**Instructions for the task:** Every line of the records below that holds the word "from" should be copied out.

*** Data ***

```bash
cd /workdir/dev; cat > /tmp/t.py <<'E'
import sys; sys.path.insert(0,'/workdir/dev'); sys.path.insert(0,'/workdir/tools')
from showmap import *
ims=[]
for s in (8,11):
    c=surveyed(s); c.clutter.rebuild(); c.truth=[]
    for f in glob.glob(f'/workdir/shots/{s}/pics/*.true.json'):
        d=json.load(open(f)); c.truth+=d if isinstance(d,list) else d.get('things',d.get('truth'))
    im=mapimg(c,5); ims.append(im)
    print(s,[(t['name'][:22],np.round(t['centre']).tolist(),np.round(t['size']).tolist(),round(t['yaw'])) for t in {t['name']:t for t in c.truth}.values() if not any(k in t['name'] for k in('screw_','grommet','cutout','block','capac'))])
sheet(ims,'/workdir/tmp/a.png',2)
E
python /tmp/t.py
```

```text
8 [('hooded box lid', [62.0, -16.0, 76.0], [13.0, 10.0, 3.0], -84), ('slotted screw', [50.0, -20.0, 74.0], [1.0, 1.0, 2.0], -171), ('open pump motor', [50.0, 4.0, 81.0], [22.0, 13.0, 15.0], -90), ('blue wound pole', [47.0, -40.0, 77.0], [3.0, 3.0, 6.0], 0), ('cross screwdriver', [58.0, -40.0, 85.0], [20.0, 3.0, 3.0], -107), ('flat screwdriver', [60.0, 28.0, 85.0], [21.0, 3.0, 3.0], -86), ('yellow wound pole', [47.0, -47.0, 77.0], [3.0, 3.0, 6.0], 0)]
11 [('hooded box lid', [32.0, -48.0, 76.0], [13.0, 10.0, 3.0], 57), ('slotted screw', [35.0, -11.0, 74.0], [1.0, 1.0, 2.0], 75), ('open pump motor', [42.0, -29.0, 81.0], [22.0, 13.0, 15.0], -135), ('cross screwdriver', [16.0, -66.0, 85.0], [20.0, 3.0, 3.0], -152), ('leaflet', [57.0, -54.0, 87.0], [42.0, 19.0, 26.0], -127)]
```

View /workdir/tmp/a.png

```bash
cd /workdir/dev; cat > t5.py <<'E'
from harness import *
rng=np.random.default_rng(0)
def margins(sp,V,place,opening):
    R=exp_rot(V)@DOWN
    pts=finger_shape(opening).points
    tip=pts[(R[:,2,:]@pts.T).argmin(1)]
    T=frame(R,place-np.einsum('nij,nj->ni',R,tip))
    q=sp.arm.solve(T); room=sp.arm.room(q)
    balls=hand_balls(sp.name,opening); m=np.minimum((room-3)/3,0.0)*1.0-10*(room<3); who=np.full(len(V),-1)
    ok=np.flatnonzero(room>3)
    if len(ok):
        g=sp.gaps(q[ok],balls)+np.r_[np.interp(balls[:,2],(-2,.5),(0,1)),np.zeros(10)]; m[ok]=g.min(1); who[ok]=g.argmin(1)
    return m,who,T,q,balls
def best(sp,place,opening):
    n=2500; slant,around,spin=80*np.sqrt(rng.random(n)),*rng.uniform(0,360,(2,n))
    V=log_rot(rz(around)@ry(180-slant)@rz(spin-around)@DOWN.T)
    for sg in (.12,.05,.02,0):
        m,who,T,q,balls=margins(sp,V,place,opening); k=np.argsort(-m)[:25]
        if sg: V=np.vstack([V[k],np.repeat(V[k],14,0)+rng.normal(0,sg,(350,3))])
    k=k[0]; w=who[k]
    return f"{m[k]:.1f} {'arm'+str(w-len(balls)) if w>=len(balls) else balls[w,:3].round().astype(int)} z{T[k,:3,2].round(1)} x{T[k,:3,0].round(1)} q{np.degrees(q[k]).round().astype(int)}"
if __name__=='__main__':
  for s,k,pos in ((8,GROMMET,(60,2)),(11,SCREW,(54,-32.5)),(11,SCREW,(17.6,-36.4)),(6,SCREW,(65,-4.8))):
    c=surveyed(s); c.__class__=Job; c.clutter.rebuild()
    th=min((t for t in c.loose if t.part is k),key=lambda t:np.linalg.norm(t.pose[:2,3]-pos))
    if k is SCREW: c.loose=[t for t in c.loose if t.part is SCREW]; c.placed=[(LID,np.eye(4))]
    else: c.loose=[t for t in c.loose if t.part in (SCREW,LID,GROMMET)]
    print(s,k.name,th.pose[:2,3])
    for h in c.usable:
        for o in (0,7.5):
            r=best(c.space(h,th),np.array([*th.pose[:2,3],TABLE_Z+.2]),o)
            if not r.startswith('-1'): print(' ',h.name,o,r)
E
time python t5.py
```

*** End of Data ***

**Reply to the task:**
from showmap import *
from harness import *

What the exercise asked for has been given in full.